A scuola non possiamo allora ignorare un elemento culturale così significativo come le lingue, e i dialetti, che innervano la vita quotidiana. La lingua di origine non va dunque stigmatizzata e svalorizzata, come se rappresentasse un ostacolo all'apprendimento dell’italiano, ma deve essere considerata come una componente significativa della condizione bilingue dei bambini immigrati. Tuttavia riconoscere e valorizzare le L1 presenti in classe fa parte delle attenzioni pedagogiche e didattiche che risultano importanti per tutti i bambini. Si tratta allora di dare loro un posto nel curricolo scolastico individuando gli apprendimenti possibili e le ricadute formative. Ci sono dunque molte ragioni “per fare” posto alle altre lingue:

  • fare assumere consapevolezza della varietà linguistica nel mondo, allargando gli orizzonti di tutti i bambini;
  • stimolare la curiosità degli alunni verso le lingue;
  • dare ai bambini e ragazzi bilingui o plurilingui l’occasione di dimostrare le loro abilità linguistiche;
  • superare atteggiamenti negativi o di vergogna verso lingue e culture;
  • offrire l’opportunità ai genitori di partecipare attivamente ad alcuni momenti della vita scolastica coinvolgendoli nelle attività linguistiche;
  • esplorare aspetti ed elementi circoscritti delle lingue e delle forme di scrittura in modo da favorire la riflessione linguistica mediante un approccio ludico che faciliti confronti, rilevazione di somiglianze e differenze e una sempre maggiore consapevolezza della dimensione linguistica. Lungi dal confondere le cose, il confronto con altre lingue aiuta a raggiungere una maggiore consapevolezza delle caratteristiche della propria lingua (MIUR, 2014).

 

Nonostante questa prospettiva, il significato del plurilinguismo e, di conseguenza, l'importanza cruciale della valorizzazione e del mantenimento dei patrimoni linguistici dei ragazzi di origine straniera rappresentano un dibattito che sembra essere stato rimosso o assunto da una minoranza di docenti (si veda il lavoro pionieristico realizzato da Grazia Tiezzi e poi confluito nella pubblicazione “Segni e disegni”, 2004). La scuola accusa un significativo ritardo nel tradurre le linee guida della normativa in misure concrete di valorizzazione e di mantenimento dei repertori presenti nelle classi. Fattori diversi, vincoli e limiti di varia natura —  culturali, politici e sociali, finanziari e or­ganizzativi — si intersecano e mettono in evidenza come l’alfabetizzazione e/o la salvaguardia della L1, lingua troppo spesso invisibile, ignorata se non svalorizzata, costituiscano un processo molto articolato che richiede un investimento progettuale e sistemico a medio e lungo termine, sostenuto altresì da una rete di risorse professionali ed economiche. Per gli operatori e i docenti non si tratta però di restare passivamente in attesa di un efficace progetto di politica linguistica, ma di assumere il ruolo di attori nel riconoscere la responsabilità etica di attrezzare tutti i propri studenti di strumenti adeguati, per poter essere a pieno titolo cittadini europei e del mondo (Bettinelli, 2013).

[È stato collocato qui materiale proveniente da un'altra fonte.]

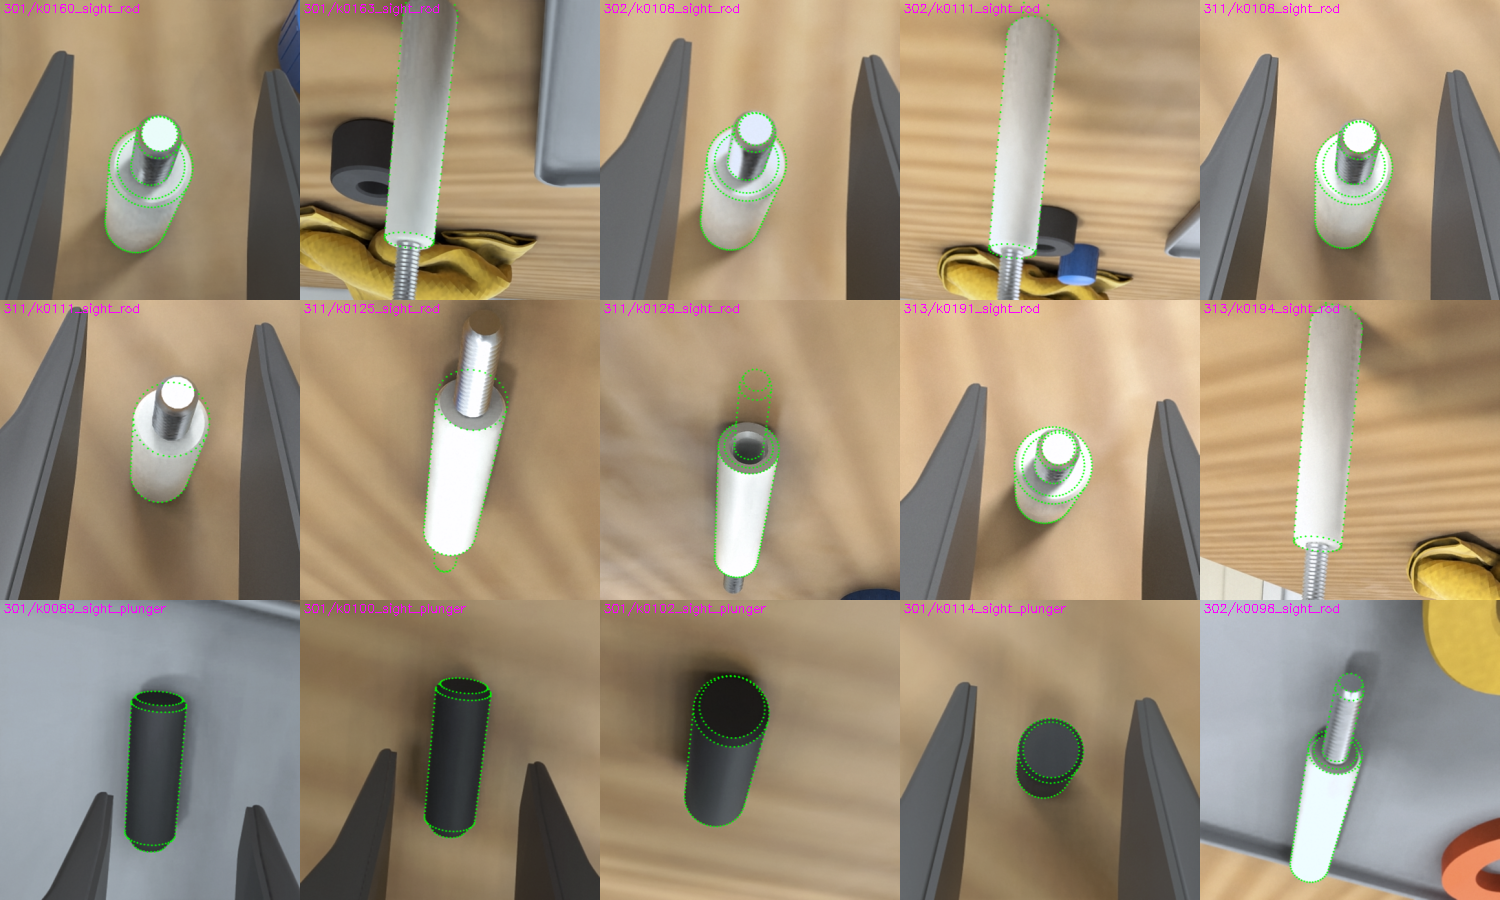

Come si è osservato, mantenere e sviluppare il proprio idioma di origine è una condizione facilitante per i bambini e ragazzi stranieri per un apprendimento generale positivo e rappresenta un’occasione per tutti gli alunni per scoprire la ricchezza delle lingue del mondo. Ma come fare?

 

 Attività propedeutica: l’autobiografia linguistica e lo schema di comunicazione intrafamiliare

 

Per riconoscere, rendere visibile e valorizzare le varietà linguistiche presenti nella classe si può partire dall’elaborazione dell’“Autobiografia linguistica”, finalizzata a raccogliere le biografie linguistiche personali e familiari degli studenti e fotografare così le diverse situazioni linguistiche presenti in classe. Un sollecitatore sull’“Autobiografia linguistica” avrà diversi livelli di approfondimento, differenti modalità di impiego, potrà essere più o meno semplificato e adattato, se lavoriamo con i bambini delle prime classi della primaria oppure con i ragazzi più grandi. Se gli diamo la forma di questionario può prevedere una successione di item a cui ogni allievo è chiamato a rispondere, direttamente o intervistando i propri familiari (vedi una possibile traccia nella tabella 1). La somministrazione del questionario sarà opportunamente preceduta da un’attività in cui l’insegnante introduce e spiega termini e concetti utilizzati: ad esempio, qual è il significato di “lingua madre”, che l’attività proposta comprende anche le lingue locali e i dialetti. In questo modo tutti gli allievi parteciperanno portando il proprio contributo.

Tabella 1

Biografia linguistica personale e familiare (traccia)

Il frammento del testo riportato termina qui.